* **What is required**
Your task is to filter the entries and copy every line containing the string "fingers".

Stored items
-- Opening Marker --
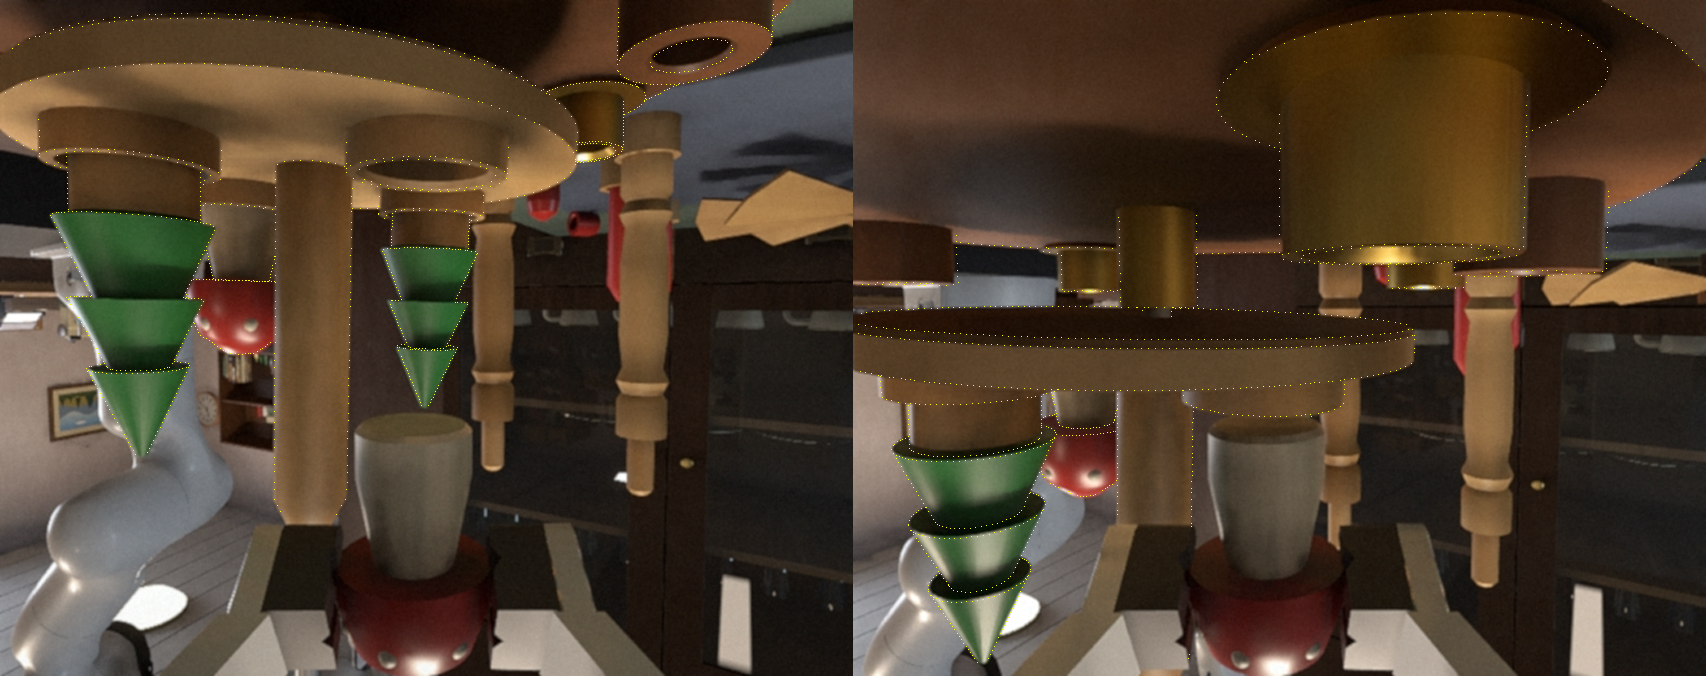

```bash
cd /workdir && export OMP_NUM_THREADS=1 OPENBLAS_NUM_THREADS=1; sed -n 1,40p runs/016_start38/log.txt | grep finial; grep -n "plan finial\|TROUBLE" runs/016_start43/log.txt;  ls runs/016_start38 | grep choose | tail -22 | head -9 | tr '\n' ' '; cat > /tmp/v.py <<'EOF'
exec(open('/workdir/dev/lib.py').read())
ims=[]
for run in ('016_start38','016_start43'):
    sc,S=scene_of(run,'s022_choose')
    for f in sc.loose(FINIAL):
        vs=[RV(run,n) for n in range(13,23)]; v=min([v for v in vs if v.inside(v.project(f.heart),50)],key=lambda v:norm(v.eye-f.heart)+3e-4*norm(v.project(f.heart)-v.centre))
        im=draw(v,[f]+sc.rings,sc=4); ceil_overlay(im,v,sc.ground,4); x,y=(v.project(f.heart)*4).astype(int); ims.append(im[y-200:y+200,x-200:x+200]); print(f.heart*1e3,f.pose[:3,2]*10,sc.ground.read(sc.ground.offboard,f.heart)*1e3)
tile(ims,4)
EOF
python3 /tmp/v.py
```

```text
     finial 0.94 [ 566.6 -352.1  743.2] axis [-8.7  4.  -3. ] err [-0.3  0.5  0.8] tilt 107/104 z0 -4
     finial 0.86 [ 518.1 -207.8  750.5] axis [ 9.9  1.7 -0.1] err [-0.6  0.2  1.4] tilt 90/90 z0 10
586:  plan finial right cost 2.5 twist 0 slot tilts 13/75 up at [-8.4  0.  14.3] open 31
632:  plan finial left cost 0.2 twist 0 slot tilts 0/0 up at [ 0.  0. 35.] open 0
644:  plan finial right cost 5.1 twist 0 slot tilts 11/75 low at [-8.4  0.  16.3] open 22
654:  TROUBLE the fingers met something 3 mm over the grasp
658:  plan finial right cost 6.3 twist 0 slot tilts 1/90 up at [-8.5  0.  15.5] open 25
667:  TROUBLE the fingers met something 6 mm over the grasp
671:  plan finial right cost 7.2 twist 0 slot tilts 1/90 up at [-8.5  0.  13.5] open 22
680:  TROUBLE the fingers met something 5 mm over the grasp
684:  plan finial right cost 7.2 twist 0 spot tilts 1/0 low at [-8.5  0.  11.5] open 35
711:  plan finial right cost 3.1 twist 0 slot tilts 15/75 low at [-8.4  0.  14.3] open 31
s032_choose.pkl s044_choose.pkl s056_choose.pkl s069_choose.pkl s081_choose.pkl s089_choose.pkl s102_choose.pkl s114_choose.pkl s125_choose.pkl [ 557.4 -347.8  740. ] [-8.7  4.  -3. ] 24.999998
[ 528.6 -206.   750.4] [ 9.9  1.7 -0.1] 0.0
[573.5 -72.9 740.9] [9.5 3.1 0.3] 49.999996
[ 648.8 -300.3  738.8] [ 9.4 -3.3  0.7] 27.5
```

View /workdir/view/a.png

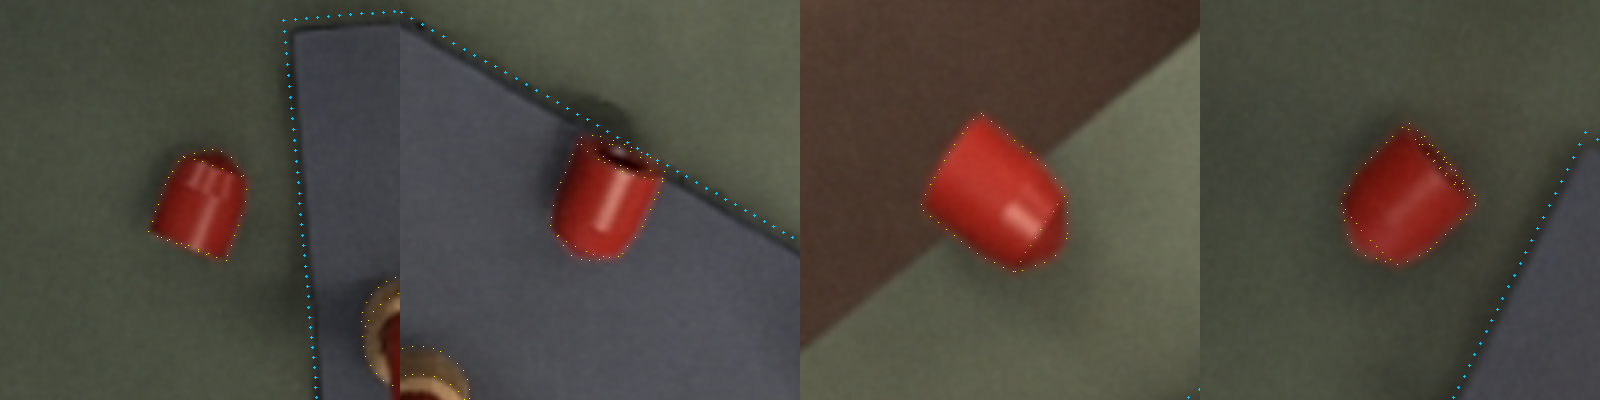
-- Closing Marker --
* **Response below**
654:  TROUBLE the fingers met something 3 mm over the grasp
667:  TROUBLE the fingers met something 6 mm over the grasp
680:  TROUBLE the fingers met something 5 mm over the grasp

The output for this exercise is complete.